On April 20, 2015, the United States Equal Employment Opportunity Commission (“EEOC”) issued proposed guidance concerning employer wellness programs. The proposed rule would amend the EEOC’s regulations and interpretive guidance implementing Title I of the Americans with Disabilities Act (“ADA”). Prior to the proposed rule, the EEOC was silent as to whether employers may offer financial incentives to encourage employees to participate in wellness programs. The proposed rule clarifies that the ADA permits employers to offer incentives to employees who participate in wellness programs and/or for achieving health outcomes. Under the proposed rule, employers will be permitted to offer participating employees a maximum incentive of 30% of the total cost of the employee-only coverage.

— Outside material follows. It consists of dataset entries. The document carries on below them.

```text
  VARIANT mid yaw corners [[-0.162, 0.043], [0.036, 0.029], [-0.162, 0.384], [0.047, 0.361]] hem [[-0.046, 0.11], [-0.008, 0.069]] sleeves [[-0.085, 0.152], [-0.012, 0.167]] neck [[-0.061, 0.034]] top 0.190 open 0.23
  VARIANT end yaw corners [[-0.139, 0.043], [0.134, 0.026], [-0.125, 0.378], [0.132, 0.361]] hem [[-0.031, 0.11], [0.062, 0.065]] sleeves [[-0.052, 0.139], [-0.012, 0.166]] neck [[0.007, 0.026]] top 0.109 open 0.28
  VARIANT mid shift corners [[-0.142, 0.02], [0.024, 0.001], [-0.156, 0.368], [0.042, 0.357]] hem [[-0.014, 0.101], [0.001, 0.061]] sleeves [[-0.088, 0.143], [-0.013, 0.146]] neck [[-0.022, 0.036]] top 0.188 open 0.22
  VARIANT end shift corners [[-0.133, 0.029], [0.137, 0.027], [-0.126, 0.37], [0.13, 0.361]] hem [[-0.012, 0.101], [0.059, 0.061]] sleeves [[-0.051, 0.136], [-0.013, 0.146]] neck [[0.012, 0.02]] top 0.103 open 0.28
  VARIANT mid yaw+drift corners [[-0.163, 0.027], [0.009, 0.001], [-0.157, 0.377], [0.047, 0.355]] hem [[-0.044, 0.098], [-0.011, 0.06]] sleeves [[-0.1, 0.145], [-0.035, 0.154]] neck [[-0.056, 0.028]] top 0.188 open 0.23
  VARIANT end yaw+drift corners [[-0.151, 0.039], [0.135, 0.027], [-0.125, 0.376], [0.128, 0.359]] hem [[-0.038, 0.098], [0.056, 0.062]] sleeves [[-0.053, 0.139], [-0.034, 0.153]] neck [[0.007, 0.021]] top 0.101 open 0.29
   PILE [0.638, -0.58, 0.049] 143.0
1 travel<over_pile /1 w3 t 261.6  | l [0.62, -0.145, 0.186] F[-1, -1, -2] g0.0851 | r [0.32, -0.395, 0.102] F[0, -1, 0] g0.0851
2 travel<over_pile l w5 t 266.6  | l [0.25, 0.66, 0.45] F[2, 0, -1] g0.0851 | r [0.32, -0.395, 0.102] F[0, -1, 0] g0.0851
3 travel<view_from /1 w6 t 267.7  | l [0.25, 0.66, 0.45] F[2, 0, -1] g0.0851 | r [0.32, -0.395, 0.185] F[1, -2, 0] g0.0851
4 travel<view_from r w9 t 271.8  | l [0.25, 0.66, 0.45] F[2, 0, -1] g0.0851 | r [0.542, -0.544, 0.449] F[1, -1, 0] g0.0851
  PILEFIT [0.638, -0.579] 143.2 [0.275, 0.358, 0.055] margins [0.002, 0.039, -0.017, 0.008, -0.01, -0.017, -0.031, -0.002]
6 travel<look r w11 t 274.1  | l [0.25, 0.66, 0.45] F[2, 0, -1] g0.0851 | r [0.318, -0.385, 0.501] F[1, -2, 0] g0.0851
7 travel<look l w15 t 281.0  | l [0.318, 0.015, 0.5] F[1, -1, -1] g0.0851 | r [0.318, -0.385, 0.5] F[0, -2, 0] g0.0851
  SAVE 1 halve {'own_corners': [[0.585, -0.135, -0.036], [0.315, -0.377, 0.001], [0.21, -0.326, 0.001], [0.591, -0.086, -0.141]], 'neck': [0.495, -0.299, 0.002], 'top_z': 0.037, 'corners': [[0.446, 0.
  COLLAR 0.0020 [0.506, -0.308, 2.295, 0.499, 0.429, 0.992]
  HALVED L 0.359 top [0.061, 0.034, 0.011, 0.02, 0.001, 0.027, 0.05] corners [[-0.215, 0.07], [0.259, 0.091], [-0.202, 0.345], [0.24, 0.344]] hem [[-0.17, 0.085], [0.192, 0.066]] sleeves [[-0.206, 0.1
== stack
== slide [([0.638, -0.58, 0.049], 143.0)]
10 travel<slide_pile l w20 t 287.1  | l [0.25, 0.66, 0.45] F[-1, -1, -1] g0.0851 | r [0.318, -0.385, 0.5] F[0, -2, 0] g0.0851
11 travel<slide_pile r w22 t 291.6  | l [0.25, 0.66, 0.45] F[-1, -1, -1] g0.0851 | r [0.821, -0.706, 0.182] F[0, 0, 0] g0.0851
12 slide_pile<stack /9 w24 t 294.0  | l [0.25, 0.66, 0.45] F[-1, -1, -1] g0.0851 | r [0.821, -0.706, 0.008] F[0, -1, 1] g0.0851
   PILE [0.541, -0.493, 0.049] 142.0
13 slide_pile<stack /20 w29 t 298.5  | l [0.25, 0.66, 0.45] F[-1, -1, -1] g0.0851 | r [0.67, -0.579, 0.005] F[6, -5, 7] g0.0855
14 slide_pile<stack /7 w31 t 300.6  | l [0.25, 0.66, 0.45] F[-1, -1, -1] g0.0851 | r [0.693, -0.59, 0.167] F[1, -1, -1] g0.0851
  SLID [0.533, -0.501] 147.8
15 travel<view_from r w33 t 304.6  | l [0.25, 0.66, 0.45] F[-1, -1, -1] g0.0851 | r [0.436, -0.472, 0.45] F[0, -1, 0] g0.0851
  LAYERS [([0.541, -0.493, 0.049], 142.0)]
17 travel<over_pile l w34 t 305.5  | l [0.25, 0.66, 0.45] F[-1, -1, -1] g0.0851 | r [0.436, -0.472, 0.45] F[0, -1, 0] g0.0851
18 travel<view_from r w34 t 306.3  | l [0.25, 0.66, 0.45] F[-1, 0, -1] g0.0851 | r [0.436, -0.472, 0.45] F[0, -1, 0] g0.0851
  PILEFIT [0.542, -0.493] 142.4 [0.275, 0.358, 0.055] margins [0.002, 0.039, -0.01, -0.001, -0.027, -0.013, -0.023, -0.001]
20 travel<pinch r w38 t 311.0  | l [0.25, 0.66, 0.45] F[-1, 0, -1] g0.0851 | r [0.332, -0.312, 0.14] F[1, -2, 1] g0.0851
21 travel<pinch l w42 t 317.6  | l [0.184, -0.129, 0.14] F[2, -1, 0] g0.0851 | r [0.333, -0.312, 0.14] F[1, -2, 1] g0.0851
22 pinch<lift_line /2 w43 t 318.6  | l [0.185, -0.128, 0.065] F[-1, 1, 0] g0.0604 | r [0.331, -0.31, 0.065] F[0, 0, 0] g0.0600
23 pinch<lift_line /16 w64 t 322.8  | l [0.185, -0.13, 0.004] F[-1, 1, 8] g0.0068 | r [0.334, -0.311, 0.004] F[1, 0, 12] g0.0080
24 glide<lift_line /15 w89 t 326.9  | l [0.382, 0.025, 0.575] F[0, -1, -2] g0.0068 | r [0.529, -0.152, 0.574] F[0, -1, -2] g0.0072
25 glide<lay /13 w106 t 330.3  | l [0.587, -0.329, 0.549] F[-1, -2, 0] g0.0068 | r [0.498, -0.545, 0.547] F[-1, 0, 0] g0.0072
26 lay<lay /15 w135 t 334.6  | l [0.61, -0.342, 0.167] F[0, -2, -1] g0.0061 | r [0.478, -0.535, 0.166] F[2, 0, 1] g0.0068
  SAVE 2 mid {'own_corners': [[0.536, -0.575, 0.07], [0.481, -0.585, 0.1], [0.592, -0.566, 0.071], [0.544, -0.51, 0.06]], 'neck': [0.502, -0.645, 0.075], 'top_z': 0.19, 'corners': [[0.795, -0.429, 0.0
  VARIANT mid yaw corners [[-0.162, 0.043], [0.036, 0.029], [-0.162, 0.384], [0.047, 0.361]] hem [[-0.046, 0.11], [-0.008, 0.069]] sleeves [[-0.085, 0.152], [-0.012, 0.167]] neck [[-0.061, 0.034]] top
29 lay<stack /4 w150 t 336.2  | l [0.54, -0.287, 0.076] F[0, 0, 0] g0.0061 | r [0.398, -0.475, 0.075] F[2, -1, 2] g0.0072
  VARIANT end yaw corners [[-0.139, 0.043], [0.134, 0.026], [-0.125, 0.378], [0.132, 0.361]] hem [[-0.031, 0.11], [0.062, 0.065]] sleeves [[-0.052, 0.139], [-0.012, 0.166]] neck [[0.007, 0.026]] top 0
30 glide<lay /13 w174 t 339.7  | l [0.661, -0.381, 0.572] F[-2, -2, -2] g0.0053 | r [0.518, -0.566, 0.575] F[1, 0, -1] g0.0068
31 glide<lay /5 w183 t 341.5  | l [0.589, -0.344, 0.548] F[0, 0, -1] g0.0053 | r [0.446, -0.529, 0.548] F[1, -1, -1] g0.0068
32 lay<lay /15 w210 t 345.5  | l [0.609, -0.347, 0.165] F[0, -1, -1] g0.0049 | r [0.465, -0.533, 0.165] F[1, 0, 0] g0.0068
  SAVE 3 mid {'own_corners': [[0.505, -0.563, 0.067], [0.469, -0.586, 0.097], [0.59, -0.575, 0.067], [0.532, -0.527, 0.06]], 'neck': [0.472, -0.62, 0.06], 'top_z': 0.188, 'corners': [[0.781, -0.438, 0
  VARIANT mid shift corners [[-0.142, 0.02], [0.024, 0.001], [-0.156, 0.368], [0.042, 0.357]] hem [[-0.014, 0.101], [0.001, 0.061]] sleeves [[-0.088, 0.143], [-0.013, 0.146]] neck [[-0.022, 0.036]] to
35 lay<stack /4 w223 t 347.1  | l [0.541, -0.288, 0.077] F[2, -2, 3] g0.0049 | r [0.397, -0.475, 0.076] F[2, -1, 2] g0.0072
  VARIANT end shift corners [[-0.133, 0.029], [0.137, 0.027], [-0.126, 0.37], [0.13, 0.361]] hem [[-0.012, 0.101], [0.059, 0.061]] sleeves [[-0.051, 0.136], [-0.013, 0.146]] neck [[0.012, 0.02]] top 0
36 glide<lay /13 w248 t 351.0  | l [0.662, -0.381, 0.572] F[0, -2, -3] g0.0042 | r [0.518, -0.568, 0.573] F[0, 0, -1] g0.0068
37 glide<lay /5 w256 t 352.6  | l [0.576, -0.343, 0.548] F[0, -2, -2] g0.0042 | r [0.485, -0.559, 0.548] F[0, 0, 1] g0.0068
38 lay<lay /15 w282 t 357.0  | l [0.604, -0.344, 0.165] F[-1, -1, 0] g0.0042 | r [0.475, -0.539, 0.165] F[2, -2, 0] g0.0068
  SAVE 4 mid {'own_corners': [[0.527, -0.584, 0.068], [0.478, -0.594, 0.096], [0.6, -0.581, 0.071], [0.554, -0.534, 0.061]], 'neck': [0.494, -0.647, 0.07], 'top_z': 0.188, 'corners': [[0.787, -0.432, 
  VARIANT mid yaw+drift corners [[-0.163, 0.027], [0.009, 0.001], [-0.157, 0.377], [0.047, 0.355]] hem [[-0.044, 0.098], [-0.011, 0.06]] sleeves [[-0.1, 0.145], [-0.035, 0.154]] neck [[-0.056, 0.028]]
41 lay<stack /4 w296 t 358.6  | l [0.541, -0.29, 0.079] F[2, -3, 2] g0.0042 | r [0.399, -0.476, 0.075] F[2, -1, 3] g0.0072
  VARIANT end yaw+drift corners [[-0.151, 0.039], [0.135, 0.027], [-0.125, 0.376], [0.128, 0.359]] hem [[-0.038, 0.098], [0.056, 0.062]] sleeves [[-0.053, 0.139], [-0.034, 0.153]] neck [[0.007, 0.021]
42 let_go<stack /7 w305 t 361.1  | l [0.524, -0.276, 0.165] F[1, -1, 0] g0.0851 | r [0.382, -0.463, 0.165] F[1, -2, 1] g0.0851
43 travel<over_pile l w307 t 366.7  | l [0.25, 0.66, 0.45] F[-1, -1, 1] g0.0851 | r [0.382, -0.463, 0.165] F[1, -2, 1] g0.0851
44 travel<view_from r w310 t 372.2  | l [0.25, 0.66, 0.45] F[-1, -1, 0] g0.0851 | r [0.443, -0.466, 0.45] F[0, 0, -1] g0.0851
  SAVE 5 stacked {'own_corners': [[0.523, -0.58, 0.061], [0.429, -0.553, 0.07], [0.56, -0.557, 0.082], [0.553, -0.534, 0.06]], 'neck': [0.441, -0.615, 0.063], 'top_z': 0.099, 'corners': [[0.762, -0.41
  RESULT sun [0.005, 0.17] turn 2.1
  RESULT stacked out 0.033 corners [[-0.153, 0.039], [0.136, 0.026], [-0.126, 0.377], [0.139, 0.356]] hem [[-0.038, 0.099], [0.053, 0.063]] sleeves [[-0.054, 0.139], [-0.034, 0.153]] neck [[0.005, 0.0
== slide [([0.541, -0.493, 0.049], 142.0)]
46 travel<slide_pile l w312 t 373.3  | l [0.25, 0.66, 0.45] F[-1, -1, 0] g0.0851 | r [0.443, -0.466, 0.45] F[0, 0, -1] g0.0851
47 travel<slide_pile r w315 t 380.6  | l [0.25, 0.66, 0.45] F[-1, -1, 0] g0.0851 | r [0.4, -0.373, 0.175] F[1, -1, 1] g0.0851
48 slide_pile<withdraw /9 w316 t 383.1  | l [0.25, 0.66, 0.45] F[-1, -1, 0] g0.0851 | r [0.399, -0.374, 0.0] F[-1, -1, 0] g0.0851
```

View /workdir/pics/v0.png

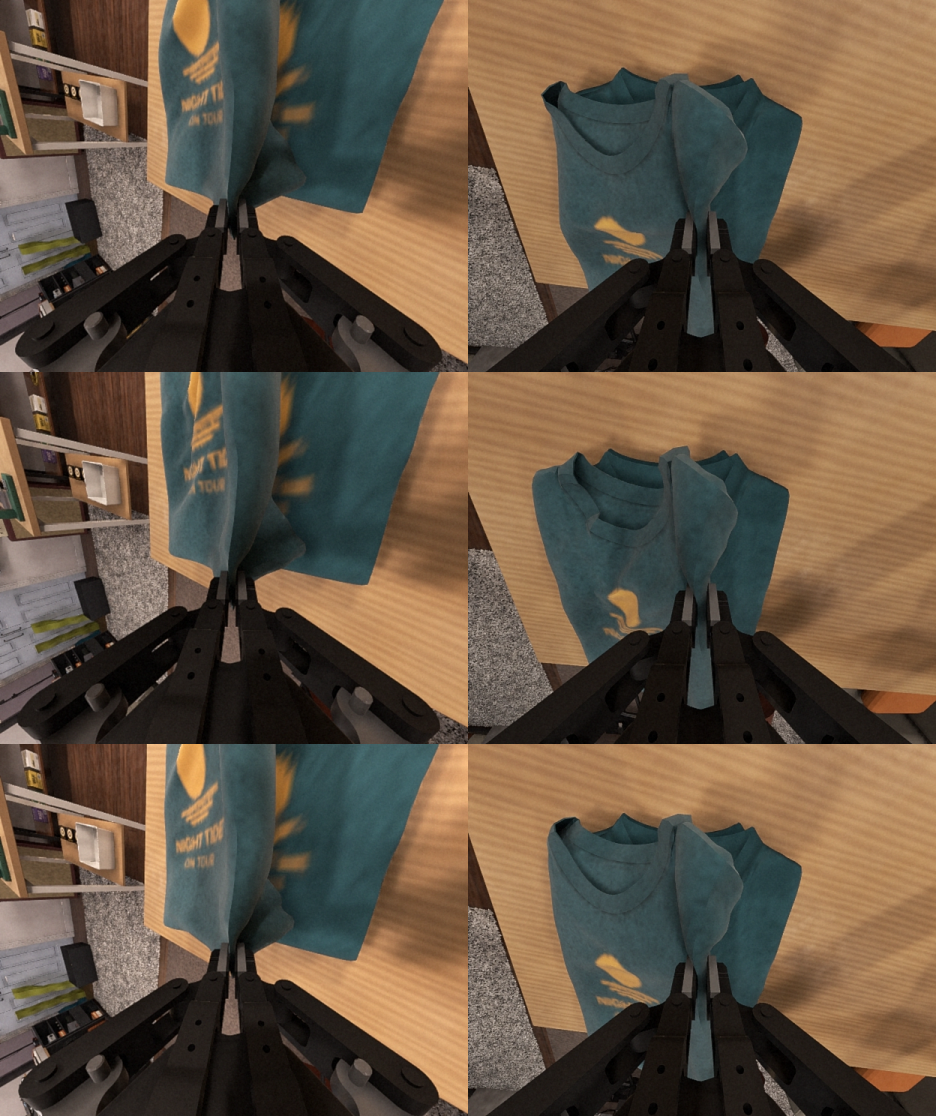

The proposed rule applies only to employee health programs that include disability-related inquiries or medical examinations. These programs must be “voluntary” and must be reasonably designed to promote health or prevent disease. In order for an employee’s participation to be deemed “voluntary,” the employer may not require employees to participate, may not deny health coverage to those who do not participate, and may not take adverse action against employees who do not participate. In addition, the employer must clearly explain:
- What medical information will be obtained;
- Who will receive the medical information;
- The restrictions on disclosure; and
- The methods the covered entity uses to prevent improper disclosure of employee’s medical information.
The proposed rule provides that an employer’s act of providing incentives to employees to participate in wellness programs will not render the program “involuntary.”
Members of the public have 60 days, or until June 19, 2015, to comment on the proposed regulations. At the end of the comment period, the EEOC will evaluate the comments and make revisions, if necessary. Assuming the proposed rules are adopted, employers can now provide financial incentives to increase employee health through qualified wellness programs. Stay tuned to see whether these proposed rules are in fact adopted.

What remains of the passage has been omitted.